While Qatar’s foreign exchange reserves of about $72 billion and relatively low debt levels could help cushion any economic shock, the sovereign and leading banks — typically infrequent issuers in the global bond market — have raised billions of dollars through private sales since the war started, Bloomberg News has reported. The central bank has also allowed lenders to offer borrowers payment deferrals.
The wealth fund, too, has options to support the financial system and shore up liquidity, including repurchase transactions or small stake sales in some of its most liquid holdings.
The QIA is the world’s eighth-largest sovereign wealth fund, with a broad portfolio that spans stakes in Glencore Plc, Barclays Plc and Iberdrola SA, bringing the value of its listed holdings to about $85 billion, according to Bloomberg compiled data.
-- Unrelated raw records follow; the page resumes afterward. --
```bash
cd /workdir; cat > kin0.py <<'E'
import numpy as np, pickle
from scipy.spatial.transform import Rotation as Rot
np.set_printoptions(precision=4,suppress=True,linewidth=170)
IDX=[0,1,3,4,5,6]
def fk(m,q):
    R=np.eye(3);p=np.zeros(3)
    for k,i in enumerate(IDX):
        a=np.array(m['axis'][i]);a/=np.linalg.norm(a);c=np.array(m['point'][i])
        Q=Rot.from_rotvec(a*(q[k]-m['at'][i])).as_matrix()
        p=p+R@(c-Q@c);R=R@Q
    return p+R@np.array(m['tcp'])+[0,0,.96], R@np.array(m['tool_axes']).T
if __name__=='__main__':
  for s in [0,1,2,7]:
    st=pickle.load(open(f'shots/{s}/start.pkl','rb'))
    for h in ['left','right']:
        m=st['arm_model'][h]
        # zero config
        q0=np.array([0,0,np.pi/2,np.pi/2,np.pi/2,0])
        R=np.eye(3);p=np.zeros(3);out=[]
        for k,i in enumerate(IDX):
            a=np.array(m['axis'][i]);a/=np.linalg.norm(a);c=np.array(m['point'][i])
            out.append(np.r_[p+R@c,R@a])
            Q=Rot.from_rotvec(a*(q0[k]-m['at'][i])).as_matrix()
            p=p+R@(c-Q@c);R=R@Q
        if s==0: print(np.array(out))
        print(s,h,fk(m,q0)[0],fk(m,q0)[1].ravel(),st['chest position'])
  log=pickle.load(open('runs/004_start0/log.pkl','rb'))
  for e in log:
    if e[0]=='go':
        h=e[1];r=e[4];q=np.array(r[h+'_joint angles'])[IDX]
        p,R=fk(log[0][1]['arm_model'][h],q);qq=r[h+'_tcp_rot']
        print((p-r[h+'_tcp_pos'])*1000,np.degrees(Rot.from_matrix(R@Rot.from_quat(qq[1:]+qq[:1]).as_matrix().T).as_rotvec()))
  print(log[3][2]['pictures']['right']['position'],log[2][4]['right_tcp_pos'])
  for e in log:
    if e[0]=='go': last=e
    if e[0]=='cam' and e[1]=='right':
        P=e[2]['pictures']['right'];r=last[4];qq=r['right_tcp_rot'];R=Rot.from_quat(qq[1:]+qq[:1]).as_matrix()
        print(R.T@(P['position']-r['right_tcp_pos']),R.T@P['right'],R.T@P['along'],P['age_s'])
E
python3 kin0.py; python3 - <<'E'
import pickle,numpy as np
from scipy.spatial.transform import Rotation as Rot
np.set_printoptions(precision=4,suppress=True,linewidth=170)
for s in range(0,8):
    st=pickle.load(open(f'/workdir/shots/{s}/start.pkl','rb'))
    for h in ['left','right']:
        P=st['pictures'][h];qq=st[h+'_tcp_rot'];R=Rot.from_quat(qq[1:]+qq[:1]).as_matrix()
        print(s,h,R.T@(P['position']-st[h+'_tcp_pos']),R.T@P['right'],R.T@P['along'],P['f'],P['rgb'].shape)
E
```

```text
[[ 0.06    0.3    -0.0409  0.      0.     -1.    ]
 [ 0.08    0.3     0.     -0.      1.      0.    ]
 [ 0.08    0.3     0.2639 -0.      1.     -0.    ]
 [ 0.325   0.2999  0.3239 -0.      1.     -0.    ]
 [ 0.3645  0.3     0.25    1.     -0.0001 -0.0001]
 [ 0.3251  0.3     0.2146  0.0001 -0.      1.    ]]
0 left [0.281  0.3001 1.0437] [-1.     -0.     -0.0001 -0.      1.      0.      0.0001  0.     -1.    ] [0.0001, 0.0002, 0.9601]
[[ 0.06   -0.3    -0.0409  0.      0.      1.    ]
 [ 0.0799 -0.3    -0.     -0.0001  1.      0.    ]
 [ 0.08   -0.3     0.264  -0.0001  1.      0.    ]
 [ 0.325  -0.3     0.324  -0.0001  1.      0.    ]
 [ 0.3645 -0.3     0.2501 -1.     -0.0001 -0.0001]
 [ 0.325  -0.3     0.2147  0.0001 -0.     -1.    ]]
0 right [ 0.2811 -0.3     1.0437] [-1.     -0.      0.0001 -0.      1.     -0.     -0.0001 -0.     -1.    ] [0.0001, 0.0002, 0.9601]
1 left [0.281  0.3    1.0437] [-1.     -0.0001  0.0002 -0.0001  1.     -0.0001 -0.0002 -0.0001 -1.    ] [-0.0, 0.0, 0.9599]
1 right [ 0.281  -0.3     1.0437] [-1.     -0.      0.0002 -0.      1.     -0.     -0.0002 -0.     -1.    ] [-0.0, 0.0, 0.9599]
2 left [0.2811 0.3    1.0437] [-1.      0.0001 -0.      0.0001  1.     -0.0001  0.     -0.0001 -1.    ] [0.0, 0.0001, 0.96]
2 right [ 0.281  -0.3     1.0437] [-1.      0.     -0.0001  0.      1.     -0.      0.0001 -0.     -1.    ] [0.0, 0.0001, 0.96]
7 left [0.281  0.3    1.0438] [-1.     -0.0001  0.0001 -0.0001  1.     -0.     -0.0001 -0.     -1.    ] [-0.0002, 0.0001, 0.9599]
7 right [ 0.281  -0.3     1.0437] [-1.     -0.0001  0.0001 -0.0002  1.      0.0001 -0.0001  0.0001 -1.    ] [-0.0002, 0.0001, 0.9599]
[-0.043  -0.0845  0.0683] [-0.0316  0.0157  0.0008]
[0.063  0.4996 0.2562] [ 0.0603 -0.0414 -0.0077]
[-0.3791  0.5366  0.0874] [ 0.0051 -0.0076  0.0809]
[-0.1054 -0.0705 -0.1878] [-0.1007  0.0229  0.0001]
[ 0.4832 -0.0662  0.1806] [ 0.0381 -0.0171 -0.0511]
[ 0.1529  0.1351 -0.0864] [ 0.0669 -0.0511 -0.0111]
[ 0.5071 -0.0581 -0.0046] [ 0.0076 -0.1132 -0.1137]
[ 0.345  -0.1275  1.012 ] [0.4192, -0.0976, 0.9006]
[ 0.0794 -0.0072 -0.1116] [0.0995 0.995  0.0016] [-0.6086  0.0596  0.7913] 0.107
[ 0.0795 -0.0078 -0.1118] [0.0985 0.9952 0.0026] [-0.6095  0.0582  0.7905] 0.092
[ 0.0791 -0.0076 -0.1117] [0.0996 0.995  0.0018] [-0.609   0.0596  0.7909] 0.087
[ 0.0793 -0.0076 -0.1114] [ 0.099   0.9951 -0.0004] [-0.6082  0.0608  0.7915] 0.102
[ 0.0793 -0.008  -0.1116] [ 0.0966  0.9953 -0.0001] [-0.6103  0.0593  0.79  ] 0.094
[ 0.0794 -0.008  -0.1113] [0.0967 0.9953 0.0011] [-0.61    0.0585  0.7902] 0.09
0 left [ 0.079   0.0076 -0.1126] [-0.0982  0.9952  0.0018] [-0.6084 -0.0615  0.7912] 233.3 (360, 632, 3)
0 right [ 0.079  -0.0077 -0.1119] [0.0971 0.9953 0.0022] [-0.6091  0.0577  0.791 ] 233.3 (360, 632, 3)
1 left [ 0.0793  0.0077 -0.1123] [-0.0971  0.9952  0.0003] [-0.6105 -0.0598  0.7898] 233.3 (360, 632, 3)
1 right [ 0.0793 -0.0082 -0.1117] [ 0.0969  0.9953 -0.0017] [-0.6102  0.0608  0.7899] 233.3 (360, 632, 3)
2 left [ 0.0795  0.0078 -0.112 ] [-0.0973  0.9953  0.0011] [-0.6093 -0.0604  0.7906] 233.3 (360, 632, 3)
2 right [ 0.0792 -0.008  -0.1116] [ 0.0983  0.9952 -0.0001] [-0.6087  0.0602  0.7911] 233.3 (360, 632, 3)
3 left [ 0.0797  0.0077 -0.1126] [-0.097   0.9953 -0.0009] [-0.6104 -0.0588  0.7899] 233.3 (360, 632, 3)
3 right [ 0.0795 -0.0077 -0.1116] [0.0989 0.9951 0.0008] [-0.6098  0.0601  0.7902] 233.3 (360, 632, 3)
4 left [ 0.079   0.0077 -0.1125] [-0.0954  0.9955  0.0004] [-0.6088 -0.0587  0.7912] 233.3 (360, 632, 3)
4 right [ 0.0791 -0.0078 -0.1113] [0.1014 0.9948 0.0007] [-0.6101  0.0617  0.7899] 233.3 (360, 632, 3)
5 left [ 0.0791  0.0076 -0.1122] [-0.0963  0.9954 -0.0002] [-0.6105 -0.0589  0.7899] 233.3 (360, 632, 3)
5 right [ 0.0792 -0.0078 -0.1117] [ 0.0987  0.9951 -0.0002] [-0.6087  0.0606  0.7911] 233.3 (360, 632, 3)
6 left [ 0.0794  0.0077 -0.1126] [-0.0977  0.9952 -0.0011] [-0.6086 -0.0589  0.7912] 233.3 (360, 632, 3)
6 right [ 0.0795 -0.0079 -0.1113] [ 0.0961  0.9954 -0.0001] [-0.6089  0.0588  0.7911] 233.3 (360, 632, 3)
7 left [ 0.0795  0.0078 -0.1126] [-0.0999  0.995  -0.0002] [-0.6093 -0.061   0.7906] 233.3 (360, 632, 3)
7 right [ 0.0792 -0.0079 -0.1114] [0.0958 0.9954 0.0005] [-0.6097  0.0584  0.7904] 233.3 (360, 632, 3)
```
That is in addition to trophy assets such as London’s Harrods department store and the Shard skyscraper.
It has been helmed by the likes of Ahmed Al-Sayed, a dealmaker who played orchestrated some of the Gulf state’s biggest overseas investments, and Sheikh Hamad bin Jassim bin Jaber Al Thani, who played a key role in Glencore International Plc’s takeover of Xstrata Plc. But the fund shifted focus under former boss Mansoor Al Mahmoud as Doha spent $300 billion preparing for the FIFA World Cup held in 2022.
That changed soon after Al Sowaidi took over in late 2024. In the months since, the QIA backed artificial-intelligence firms Anthropic and xAI, teamed up with Carlyle Inc. on an $8.9 billion deal and even participated in Paramount Skydance Corp.’s bid for Warner Bros. Discovery Inc.
Al Sowaidi has steered the fund toward high-profile partnerships with Wall Street giants, including Brookfield Asset Management Ltd. on a $20 billion AI infrastructure venture and the QIA committed $25 billion to Goldman Sachs Group Inc.’s asset management arm. Senior executives at both firms have signaled those plans remain on track.
Meanwhile, the fund has been instrumental in Qatar’s push to attract global financial firms to Doha and in helping the city catch up with more established Gulf financial centers such as Dubai, Abu Dhabi and Riyadh.
Polisphere’s Mogielnicki said the QIA is likely to take an active role in helping the economy rebound from the conflict, though executives will want to do so in a way that complements the existing portfolio.
“QIA is a major asset in the government’s economic policy toolbox.”